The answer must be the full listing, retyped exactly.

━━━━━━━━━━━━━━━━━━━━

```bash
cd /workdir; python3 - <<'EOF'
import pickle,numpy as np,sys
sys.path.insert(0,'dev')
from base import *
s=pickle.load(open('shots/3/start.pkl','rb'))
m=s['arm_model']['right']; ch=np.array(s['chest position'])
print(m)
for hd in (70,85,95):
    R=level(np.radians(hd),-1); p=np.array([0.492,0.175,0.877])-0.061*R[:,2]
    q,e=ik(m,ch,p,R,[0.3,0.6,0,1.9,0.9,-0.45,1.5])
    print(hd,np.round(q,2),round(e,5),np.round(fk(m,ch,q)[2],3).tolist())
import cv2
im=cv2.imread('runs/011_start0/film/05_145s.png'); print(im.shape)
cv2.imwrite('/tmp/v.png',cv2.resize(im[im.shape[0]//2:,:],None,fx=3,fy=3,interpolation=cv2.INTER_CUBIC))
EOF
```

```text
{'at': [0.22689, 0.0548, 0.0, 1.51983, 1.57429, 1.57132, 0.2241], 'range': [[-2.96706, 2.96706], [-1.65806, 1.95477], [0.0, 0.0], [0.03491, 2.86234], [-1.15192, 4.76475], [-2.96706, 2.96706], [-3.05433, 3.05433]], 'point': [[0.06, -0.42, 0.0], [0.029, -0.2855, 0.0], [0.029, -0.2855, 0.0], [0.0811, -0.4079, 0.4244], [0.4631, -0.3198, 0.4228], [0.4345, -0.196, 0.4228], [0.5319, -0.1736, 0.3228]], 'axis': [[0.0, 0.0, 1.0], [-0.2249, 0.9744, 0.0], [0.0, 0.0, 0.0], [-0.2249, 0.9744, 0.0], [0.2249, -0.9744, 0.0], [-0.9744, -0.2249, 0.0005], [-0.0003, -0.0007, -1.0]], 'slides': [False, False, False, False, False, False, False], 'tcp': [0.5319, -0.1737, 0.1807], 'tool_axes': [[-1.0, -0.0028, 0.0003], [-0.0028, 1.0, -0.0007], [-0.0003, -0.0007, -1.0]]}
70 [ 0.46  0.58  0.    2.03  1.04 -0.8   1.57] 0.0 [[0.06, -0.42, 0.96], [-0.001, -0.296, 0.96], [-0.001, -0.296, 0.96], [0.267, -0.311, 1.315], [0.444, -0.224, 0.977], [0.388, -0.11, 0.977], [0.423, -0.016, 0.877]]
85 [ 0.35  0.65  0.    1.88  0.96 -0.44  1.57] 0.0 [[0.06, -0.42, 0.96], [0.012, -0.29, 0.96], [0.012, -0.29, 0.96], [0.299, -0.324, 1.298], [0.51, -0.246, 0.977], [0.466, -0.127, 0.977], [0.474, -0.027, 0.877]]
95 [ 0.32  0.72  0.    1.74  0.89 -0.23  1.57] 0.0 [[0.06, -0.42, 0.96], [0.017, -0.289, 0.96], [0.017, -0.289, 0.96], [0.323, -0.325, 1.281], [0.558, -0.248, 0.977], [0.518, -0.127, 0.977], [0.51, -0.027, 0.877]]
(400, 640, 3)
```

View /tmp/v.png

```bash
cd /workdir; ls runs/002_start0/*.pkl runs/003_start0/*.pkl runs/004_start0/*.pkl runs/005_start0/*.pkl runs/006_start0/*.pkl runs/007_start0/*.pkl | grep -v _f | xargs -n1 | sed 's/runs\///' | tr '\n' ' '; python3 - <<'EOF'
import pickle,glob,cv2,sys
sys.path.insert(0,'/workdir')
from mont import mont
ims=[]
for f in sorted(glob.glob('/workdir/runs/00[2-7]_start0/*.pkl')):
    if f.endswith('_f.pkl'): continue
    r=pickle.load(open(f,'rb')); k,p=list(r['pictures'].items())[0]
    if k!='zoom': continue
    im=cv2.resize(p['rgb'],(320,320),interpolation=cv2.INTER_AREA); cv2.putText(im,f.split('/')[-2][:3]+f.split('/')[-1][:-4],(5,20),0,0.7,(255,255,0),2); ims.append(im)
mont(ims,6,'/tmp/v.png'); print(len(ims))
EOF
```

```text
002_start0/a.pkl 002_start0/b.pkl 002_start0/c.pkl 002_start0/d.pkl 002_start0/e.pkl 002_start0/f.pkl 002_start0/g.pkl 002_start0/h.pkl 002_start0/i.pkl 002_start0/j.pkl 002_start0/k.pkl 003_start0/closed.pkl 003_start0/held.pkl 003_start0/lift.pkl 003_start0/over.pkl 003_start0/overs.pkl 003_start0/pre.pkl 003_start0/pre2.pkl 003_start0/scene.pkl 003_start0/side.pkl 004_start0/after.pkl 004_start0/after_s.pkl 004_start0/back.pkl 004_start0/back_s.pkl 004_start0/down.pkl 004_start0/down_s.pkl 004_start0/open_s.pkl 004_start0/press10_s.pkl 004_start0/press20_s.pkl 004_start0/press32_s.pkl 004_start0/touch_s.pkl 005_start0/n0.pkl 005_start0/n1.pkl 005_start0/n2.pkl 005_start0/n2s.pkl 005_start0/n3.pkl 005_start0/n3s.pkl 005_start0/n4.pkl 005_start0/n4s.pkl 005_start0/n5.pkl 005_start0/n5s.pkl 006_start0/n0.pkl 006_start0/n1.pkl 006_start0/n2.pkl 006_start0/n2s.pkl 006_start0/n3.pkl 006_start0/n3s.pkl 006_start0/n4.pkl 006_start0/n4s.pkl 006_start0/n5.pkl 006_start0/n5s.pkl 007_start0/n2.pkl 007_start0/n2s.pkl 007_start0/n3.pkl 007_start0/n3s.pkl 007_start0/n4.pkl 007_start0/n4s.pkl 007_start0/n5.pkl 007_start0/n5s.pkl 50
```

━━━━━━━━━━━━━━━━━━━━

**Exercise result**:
```bash
cd /workdir; python3 - <<'EOF'
import pickle,numpy as np,sys
sys.path.insert(0,'dev')
from base import *
s=pickle.load(open('shots/3/start.pkl','rb'))
m=s['arm_model']['right']; ch=np.array(s['chest position'])
print(m)
for hd in (70,85,95):
    R=level(np.radians(hd),-1); p=np.array([0.492,0.175,0.877])-0.061*R[:,2]
    q,e=ik(m,ch,p,R,[0.3,0.6,0,1.9,0.9,-0.45,1.5])
    print(hd,np.round(q,2),round(e,5),np.round(fk(m,ch,q)[2],3).tolist())
import cv2
im=cv2.imread('runs/011_start0/film/05_145s.png'); print(im.shape)
cv2.imwrite('/tmp/v.png',cv2.resize(im[im.shape[0]//2:,:],None,fx=3,fy=3,interpolation=cv2.INTER_CUBIC))
EOF
```

```text
{'at': [0.22689, 0.0548, 0.0, 1.51983, 1.57429, 1.57132, 0.2241], 'range': [[-2.96706, 2.96706], [-1.65806, 1.95477], [0.0, 0.0], [0.03491, 2.86234], [-1.15192, 4.76475], [-2.96706, 2.96706], [-3.05433, 3.05433]], 'point': [[0.06, -0.42, 0.0], [0.029, -0.2855, 0.0], [0.029, -0.2855, 0.0], [0.0811, -0.4079, 0.4244], [0.4631, -0.3198, 0.4228], [0.4345, -0.196, 0.4228], [0.5319, -0.1736, 0.3228]], 'axis': [[0.0, 0.0, 1.0], [-0.2249, 0.9744, 0.0], [0.0, 0.0, 0.0], [-0.2249, 0.9744, 0.0], [0.2249, -0.9744, 0.0], [-0.9744, -0.2249, 0.0005], [-0.0003, -0.0007, -1.0]], 'slides': [False, False, False, False, False, False, False], 'tcp': [0.5319, -0.1737, 0.1807], 'tool_axes': [[-1.0, -0.0028, 0.0003], [-0.0028, 1.0, -0.0007], [-0.0003, -0.0007, -1.0]]}
70 [ 0.46  0.58  0.    2.03  1.04 -0.8   1.57] 0.0 [[0.06, -0.42, 0.96], [-0.001, -0.296, 0.96], [-0.001, -0.296, 0.96], [0.267, -0.311, 1.315], [0.444, -0.224, 0.977], [0.388, -0.11, 0.977], [0.423, -0.016, 0.877]]
85 [ 0.35  0.65  0.    1.88  0.96 -0.44  1.57] 0.0 [[0.06, -0.42, 0.96], [0.012, -0.29, 0.96], [0.012, -0.29, 0.96], [0.299, -0.324, 1.298], [0.51, -0.246, 0.977], [0.466, -0.127, 0.977], [0.474, -0.027, 0.877]]
95 [ 0.32  0.72  0.    1.74  0.89 -0.23  1.57] 0.0 [[0.06, -0.42, 0.96], [0.017, -0.289, 0.96], [0.017, -0.289, 0.96], [0.323, -0.325, 1.281], [0.558, -0.248, 0.977], [0.518, -0.127, 0.977], [0.51, -0.027, 0.877]]
(400, 640, 3)
```

View /tmp/v.png

```bash
cd /workdir; ls runs/002_start0/*.pkl runs/003_start0/*.pkl runs/004_start0/*.pkl runs/005_start0/*.pkl runs/006_start0/*.pkl runs/007_start0/*.pkl | grep -v _f | xargs -n1 | sed 's/runs\///' | tr '\n' ' '; python3 - <<'EOF'
import pickle,glob,cv2,sys
sys.path.insert(0,'/workdir')
from mont import mont
ims=[]
for f in sorted(glob.glob('/workdir/runs/00[2-7]_start0/*.pkl')):
    if f.endswith('_f.pkl'): continue
    r=pickle.load(open(f,'rb')); k,p=list(r['pictures'].items())[0]
    if k!='zoom': continue
    im=cv2.resize(p['rgb'],(320,320),interpolation=cv2.INTER_AREA); cv2.putText(im,f.split('/')[-2][:3]+f.split('/')[-1][:-4],(5,20),0,0.7,(255,255,0),2); ims.append(im)
mont(ims,6,'/tmp/v.png'); print(len(ims))
EOF
```

```text
002_start0/a.pkl 002_start0/b.pkl 002_start0/c.pkl 002_start0/d.pkl 002_start0/e.pkl 002_start0/f.pkl 002_start0/g.pkl 002_start0/h.pkl 002_start0/i.pkl 002_start0/j.pkl 002_start0/k.pkl 003_start0/closed.pkl 003_start0/held.pkl 003_start0/lift.pkl 003_start0/over.pkl 003_start0/overs.pkl 003_start0/pre.pkl 003_start0/pre2.pkl 003_start0/scene.pkl 003_start0/side.pkl 004_start0/after.pkl 004_start0/after_s.pkl 004_start0/back.pkl 004_start0/back_s.pkl 004_start0/down.pkl 004_start0/down_s.pkl 004_start0/open_s.pkl 004_start0/press10_s.pkl 004_start0/press20_s.pkl 004_start0/press32_s.pkl 004_start0/touch_s.pkl 005_start0/n0.pkl 005_start0/n1.pkl 005_start0/n2.pkl 005_start0/n2s.pkl 005_start0/n3.pkl 005_start0/n3s.pkl 005_start0/n4.pkl 005_start0/n4s.pkl 005_start0/n5.pkl 005_start0/n5s.pkl 006_start0/n0.pkl 006_start0/n1.pkl 006_start0/n2.pkl 006_start0/n2s.pkl 006_start0/n3.pkl 006_start0/n3s.pkl 006_start0/n4.pkl 006_start0/n4s.pkl 006_start0/n5.pkl 006_start0/n5s.pkl 007_start0/n2.pkl 007_start0/n2s.pkl 007_start0/n3.pkl 007_start0/n3s.pkl 007_start0/n4.pkl 007_start0/n4s.pkl 007_start0/n5.pkl 007_start0/n5s.pkl 50
```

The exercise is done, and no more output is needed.